M. Morin (Louis-Hébert): Non, cela n'a jamais été défini ainsi.

M. Samson: Tout ce que vous venez de dire se rapproche de ce qu'on voit dans votre livre blanc.

M. Morin (Louis-Hébert): II faudra peut-être en faire le reproche à M. Daniel Johnson et, à l'époque, à d'autres premiers ministres...

M. Samson: Non, non!

M. Morin (Louis-Hébert): ... qui ont défini à peu près ce que je suis en train de vous dire.

M. Samson: Laissez tranquilles ceux qui ne sont plus là. C'est vous qui êtes là, au pouvoir. C'est à vous qu'on pose des questions.

M. Morin (Louis-Hébert): C'est cela, mais nous succédons à ceux qui nous ont précédés et on tient compte...

M. Samson: Vous êtes en train de me décourager d'en poser. Vous ne répondez pas.

M. Morin (Louis-Hébert): Je vous réponds.

Le Président (M. Jolivet): M. le chef de l'Opposition.

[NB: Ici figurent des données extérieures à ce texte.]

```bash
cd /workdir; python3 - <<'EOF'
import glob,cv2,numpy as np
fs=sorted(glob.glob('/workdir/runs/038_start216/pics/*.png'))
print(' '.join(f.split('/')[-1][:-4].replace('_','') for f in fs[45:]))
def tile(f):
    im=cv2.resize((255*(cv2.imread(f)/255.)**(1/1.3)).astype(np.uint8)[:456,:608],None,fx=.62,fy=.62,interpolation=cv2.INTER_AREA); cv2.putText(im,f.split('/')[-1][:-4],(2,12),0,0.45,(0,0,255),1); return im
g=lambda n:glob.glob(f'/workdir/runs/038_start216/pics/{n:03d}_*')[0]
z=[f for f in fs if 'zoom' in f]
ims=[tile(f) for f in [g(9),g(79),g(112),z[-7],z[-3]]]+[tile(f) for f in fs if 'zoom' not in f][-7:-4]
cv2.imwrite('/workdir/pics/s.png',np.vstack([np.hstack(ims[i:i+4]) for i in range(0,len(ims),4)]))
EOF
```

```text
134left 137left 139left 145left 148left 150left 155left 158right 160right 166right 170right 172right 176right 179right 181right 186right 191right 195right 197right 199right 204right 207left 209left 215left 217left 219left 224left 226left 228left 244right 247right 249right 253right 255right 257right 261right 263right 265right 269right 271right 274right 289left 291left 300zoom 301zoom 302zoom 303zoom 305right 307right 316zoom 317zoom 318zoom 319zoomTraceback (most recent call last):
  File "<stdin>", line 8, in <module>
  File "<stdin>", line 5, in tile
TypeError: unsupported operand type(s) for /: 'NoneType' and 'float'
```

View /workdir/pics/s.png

M. Ryan: Nous terminons sur la formule d'amendement, si j'ai bien compris. Cela fait trois sujets que nous abordons aujourd'hui: La déclaration de principes, ensuite, la question des droits et, maintenant, le rapatriement et la formule d'amendement. Je dois constater honnêtement que sur chacun des trois sujets, vous n'avez pratiquement rien donné. Il faut être honnête. Je comprends très bien la réaction du député de Rouyn-Noranda. Vous posez des questions, c'est très bien, mais je dois dire que comme leadership de la part du gouvernement dans la voie de la création d'un consensus, c'est assez piteux. Il faut le constater en cette fin de journée. Si on voulait construire un consensus autour de ce qui a été déposé comme propositions par le gouvernement, on aurait un joli exercice de gymnastique à faire, M. le député de Rouyn-Noranda, mais nous continuons quand même parce que nous sommes de bonne foi. Nous continuons quand même et nous espérons que les prochains jours et les prochaines semaines nous inspireront des propositions plus substantielles. Cela m'étonne que vous ayez insisté vous-même, ce matin, pour inscrire comme troisième article à l'ordre du jour, rapatriement et amendement, et là, vous nous dites: Ce n'est pas pressé, cette question n'est pas importante et nous n'avons pas grand-chose à dire là-dessus. Cela fait un peu curieux.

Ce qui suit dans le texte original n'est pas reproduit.